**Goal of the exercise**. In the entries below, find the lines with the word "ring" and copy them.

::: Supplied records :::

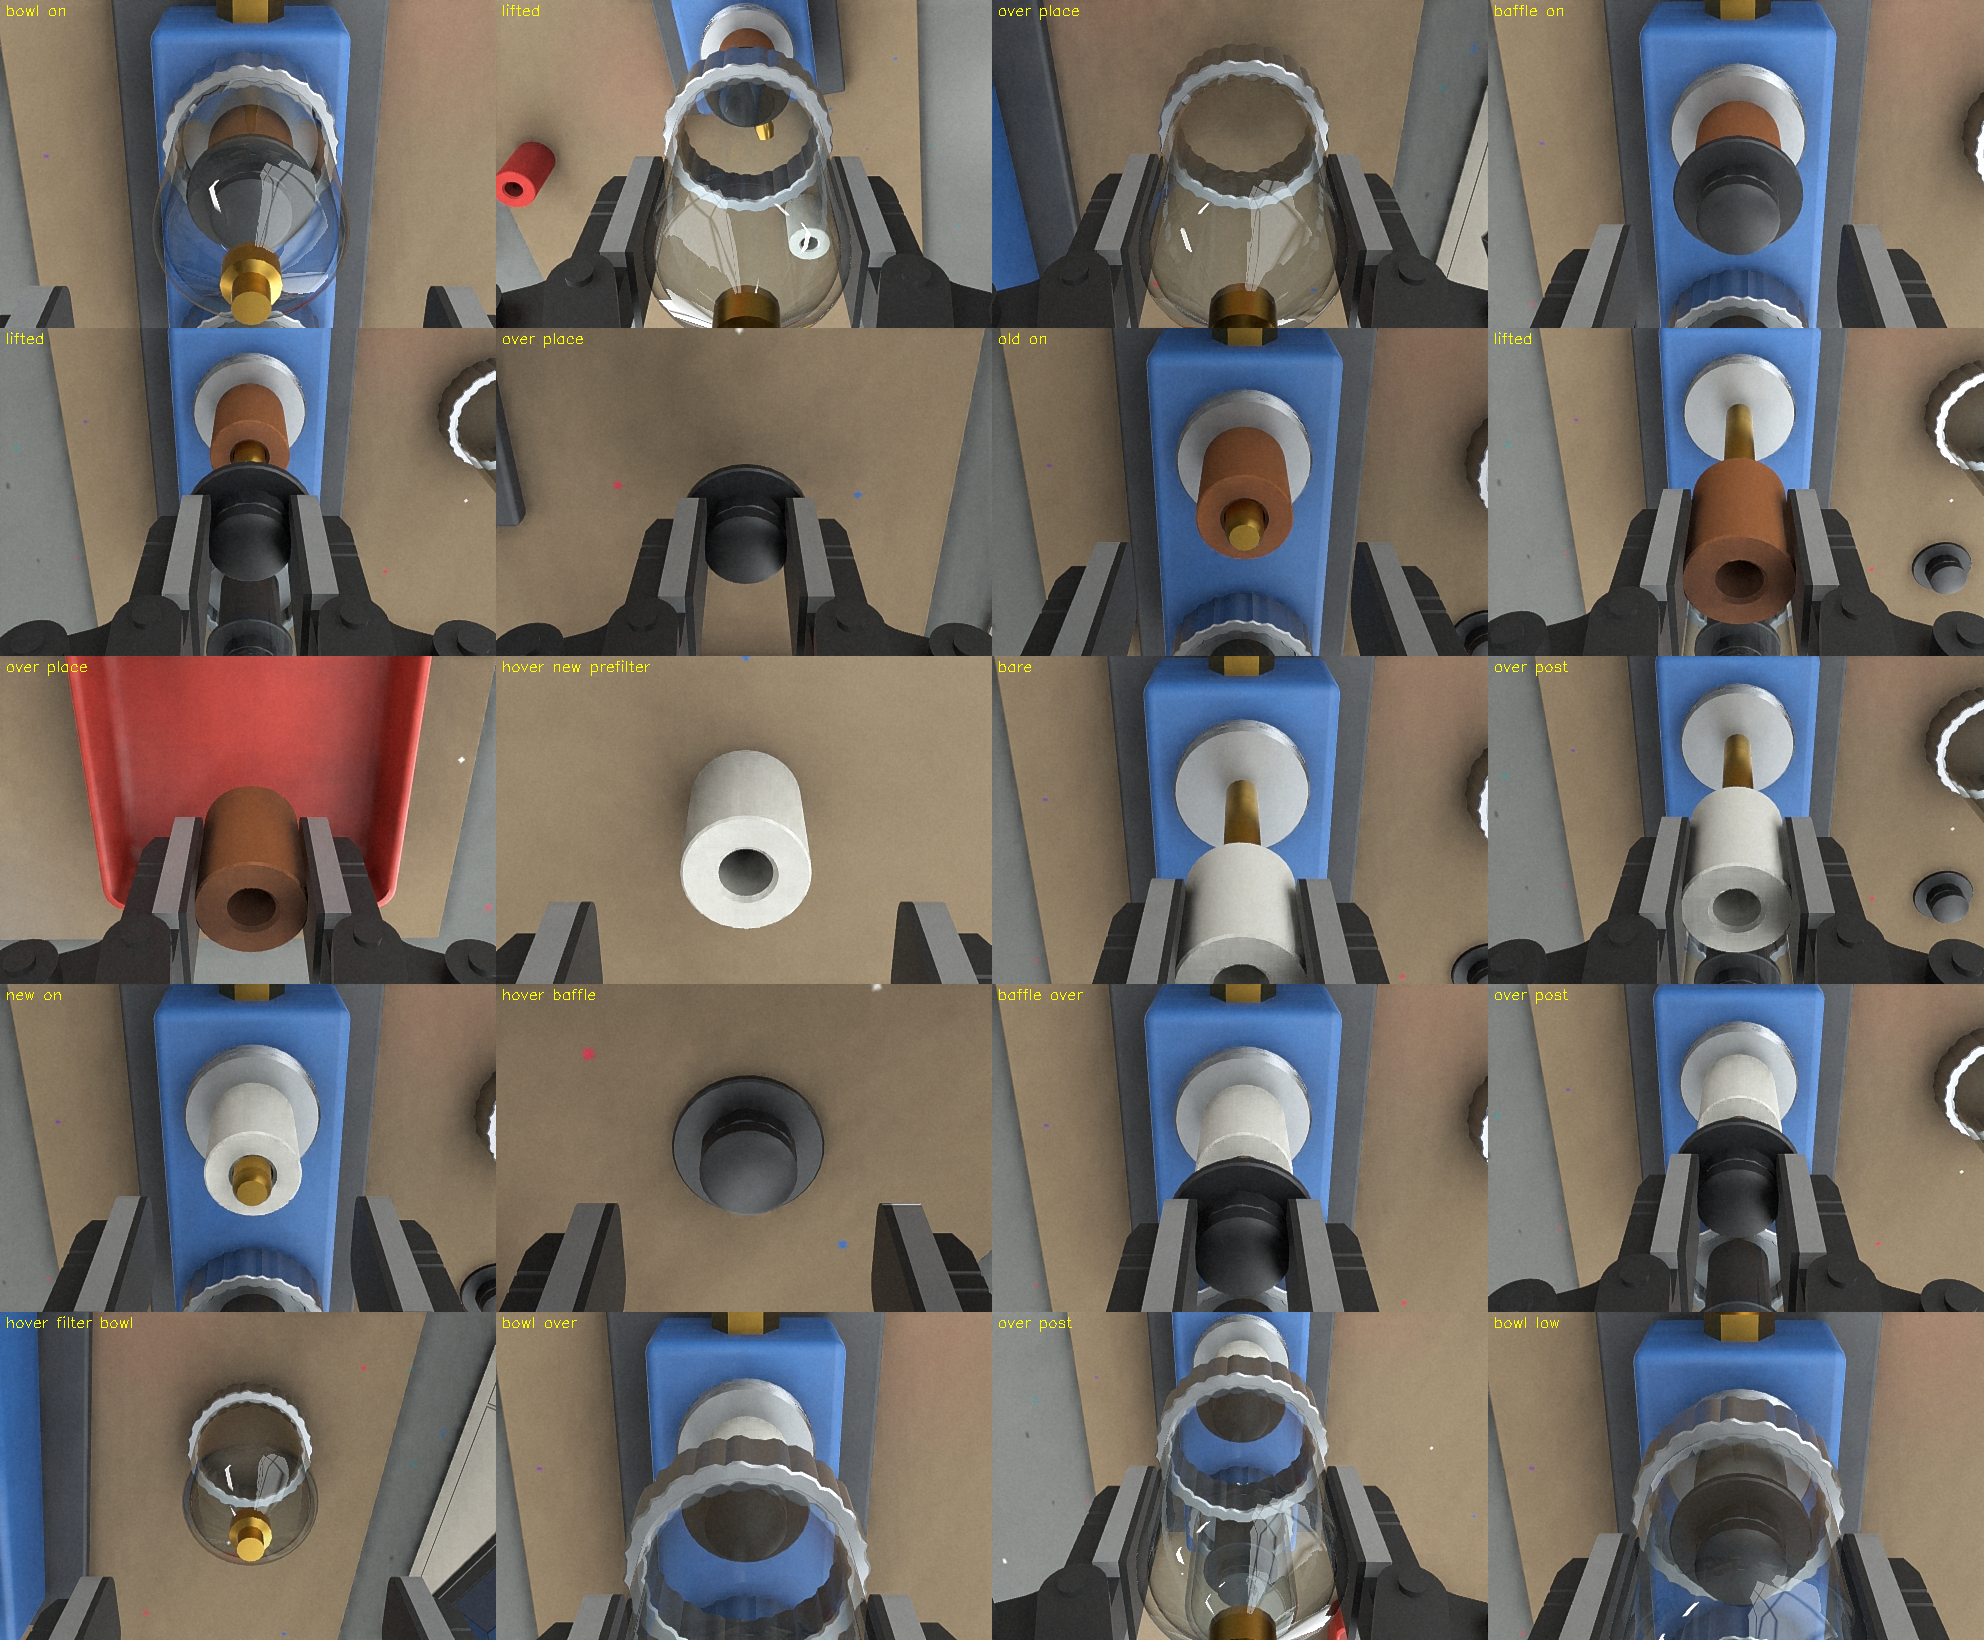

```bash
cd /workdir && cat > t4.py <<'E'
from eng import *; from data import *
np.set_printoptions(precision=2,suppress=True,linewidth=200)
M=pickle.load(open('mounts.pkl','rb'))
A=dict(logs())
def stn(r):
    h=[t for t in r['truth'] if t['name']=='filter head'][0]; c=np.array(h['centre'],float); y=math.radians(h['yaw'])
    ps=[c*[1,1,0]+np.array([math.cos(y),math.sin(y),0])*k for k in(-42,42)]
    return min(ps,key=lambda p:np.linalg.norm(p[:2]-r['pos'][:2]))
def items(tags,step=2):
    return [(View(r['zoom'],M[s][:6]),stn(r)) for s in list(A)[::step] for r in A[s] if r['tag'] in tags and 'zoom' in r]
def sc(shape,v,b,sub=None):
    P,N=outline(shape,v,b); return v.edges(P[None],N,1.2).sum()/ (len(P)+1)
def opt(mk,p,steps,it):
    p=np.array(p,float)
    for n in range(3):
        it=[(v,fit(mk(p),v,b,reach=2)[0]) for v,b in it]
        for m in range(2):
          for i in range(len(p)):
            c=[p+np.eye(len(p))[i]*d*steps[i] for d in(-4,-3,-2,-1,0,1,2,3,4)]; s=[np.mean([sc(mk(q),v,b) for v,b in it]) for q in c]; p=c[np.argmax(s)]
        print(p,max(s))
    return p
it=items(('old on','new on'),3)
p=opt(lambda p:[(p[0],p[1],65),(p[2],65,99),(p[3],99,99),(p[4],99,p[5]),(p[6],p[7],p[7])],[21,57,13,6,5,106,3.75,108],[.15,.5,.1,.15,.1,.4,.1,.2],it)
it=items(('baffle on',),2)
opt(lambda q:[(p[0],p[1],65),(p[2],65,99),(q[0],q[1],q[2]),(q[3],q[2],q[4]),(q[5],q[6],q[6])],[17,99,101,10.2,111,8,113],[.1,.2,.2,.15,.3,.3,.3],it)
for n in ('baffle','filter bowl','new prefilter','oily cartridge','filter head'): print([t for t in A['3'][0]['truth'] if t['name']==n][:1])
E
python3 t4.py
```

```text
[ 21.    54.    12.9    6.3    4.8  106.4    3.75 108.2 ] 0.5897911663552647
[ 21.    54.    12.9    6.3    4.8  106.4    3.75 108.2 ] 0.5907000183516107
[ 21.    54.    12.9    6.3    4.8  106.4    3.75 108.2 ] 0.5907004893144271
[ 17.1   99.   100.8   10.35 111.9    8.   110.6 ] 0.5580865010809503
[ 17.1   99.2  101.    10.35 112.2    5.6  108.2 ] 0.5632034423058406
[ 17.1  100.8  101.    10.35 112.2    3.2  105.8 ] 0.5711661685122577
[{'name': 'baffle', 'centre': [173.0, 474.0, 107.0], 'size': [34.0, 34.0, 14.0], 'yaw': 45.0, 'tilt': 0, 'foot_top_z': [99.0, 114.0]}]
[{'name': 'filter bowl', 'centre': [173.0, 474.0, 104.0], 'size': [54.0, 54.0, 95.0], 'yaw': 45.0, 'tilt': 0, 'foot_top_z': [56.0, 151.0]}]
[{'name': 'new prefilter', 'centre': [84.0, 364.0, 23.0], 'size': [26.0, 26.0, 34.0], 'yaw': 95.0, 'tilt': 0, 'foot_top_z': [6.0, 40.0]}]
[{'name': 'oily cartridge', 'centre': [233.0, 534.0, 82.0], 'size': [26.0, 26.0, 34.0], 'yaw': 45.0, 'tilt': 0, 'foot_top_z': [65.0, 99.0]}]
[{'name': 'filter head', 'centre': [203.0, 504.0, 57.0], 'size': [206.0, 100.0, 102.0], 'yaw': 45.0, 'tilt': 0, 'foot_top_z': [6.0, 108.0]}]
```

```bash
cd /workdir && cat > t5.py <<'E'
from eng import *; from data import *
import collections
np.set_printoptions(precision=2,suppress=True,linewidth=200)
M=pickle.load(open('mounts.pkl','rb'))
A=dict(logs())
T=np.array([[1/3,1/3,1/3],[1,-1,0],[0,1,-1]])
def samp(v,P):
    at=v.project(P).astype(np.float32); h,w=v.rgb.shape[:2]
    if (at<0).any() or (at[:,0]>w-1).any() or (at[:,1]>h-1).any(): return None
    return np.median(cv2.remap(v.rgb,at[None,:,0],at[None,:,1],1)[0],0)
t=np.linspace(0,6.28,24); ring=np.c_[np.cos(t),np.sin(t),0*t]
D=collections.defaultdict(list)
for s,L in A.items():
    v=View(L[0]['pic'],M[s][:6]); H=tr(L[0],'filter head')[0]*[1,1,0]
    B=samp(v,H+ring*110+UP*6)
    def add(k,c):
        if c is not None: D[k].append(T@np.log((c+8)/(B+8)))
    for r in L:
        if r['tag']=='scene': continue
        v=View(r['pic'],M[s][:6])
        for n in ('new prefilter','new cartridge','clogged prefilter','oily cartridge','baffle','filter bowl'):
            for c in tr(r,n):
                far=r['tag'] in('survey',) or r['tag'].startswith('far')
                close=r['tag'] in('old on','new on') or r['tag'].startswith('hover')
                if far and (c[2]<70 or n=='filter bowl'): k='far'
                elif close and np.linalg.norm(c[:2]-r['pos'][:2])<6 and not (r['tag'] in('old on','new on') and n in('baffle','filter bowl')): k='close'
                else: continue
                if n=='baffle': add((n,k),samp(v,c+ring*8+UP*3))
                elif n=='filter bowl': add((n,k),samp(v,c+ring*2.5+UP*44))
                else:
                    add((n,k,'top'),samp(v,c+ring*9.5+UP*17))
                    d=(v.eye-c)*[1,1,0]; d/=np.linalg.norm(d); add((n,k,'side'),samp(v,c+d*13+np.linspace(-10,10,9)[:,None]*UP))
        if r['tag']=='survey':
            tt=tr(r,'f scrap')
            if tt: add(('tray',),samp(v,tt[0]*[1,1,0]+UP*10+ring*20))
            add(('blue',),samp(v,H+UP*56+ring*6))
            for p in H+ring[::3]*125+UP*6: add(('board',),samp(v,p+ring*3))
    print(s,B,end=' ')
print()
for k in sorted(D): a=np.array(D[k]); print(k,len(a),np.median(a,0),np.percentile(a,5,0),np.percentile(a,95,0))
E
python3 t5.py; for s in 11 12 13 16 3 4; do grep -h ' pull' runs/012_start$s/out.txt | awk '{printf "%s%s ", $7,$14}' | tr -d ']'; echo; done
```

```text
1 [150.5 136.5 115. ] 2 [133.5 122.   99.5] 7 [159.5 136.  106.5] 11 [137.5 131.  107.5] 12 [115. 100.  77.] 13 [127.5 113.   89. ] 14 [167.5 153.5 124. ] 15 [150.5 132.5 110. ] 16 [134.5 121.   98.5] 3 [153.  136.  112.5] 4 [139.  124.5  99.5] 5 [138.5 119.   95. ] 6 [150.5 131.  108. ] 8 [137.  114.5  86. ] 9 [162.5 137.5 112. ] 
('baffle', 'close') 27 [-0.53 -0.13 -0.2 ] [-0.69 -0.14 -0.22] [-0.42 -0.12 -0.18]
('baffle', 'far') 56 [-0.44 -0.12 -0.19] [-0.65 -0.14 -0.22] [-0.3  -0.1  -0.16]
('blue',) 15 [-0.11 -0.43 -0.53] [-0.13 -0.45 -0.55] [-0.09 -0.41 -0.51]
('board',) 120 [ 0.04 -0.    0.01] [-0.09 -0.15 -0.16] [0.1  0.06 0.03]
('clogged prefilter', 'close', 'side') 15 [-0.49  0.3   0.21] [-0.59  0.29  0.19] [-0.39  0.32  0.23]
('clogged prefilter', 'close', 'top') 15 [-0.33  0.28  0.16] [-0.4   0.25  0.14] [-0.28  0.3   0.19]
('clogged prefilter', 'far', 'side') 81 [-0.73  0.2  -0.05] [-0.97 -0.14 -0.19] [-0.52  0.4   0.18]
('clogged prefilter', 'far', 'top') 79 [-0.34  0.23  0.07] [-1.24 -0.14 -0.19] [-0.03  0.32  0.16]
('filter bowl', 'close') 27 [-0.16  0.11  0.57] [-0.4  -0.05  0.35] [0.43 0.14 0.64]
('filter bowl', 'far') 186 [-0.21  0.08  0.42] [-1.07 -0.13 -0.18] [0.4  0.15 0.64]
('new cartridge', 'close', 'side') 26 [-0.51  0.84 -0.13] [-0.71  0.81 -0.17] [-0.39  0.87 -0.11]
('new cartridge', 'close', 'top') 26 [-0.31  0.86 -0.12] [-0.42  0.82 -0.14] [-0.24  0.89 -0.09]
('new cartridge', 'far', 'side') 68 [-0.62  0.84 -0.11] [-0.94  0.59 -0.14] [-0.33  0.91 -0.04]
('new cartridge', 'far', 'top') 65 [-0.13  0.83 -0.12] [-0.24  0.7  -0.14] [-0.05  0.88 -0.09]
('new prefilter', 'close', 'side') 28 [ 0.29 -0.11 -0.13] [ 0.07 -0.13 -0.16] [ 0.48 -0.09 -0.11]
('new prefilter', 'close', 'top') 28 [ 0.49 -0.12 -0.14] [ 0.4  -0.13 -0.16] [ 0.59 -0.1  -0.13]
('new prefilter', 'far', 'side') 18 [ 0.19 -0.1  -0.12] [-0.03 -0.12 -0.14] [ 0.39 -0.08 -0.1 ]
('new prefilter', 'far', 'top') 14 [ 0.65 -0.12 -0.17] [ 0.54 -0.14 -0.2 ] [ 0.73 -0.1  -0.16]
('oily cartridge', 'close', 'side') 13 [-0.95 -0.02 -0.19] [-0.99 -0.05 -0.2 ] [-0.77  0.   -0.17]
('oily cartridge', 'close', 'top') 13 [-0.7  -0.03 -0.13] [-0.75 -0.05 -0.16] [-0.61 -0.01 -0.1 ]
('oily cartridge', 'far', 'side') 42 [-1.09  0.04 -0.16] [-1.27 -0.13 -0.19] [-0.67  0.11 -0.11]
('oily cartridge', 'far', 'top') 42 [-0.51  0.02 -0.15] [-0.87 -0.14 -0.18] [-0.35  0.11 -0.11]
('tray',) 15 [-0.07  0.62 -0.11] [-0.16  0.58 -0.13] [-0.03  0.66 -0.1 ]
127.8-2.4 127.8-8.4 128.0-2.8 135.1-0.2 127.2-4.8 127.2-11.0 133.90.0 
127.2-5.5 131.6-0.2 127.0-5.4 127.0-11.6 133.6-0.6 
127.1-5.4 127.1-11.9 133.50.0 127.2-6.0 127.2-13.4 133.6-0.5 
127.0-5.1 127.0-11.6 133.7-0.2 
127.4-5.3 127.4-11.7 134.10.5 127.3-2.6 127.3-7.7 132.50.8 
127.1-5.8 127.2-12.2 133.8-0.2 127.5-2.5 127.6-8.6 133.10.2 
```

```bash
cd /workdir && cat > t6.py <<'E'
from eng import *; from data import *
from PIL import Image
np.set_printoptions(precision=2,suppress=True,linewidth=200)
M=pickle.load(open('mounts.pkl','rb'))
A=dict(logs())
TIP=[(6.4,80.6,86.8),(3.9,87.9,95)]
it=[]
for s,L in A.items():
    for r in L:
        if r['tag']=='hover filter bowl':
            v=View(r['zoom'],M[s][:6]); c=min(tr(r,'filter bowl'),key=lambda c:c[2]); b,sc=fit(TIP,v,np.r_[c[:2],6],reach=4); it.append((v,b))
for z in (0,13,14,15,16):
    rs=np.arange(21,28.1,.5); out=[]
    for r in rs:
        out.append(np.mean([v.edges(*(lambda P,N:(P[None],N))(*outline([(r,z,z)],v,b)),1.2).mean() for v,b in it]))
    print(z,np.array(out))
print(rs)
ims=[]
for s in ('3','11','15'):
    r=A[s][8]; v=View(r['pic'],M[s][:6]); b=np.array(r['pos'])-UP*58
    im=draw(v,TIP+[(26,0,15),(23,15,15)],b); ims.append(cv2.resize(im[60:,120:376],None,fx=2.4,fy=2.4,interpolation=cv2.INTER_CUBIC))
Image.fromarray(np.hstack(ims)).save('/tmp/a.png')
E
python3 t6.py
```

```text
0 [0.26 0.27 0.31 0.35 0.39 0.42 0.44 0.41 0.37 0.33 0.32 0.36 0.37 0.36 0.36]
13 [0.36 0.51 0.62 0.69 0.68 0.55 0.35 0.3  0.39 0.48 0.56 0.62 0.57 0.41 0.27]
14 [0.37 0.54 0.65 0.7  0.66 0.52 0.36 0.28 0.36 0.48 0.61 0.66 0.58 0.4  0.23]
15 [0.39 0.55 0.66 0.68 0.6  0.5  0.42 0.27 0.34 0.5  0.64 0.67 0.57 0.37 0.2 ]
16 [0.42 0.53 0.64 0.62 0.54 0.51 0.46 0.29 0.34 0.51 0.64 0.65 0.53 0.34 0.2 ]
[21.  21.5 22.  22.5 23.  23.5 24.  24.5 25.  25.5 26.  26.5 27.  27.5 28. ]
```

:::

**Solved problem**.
t=np.linspace(0,6.28,24); ring=np.c_[np.cos(t),np.sin(t),0*t]
    B=samp(v,H+ring*110+UP*6)
                if n=='baffle': add((n,k),samp(v,c+ring*8+UP*3))
                elif n=='filter bowl': add((n,k),samp(v,c+ring*2.5+UP*44))
                    add((n,k,'top'),samp(v,c+ring*9.5+UP*17))
            if tt: add(('tray',),samp(v,tt[0]*[1,1,0]+UP*10+ring*20))
            add(('blue',),samp(v,H+UP*56+ring*6))
            for p in H+ring[::3]*125+UP*6: add(('board',),samp(v,p+ring*3))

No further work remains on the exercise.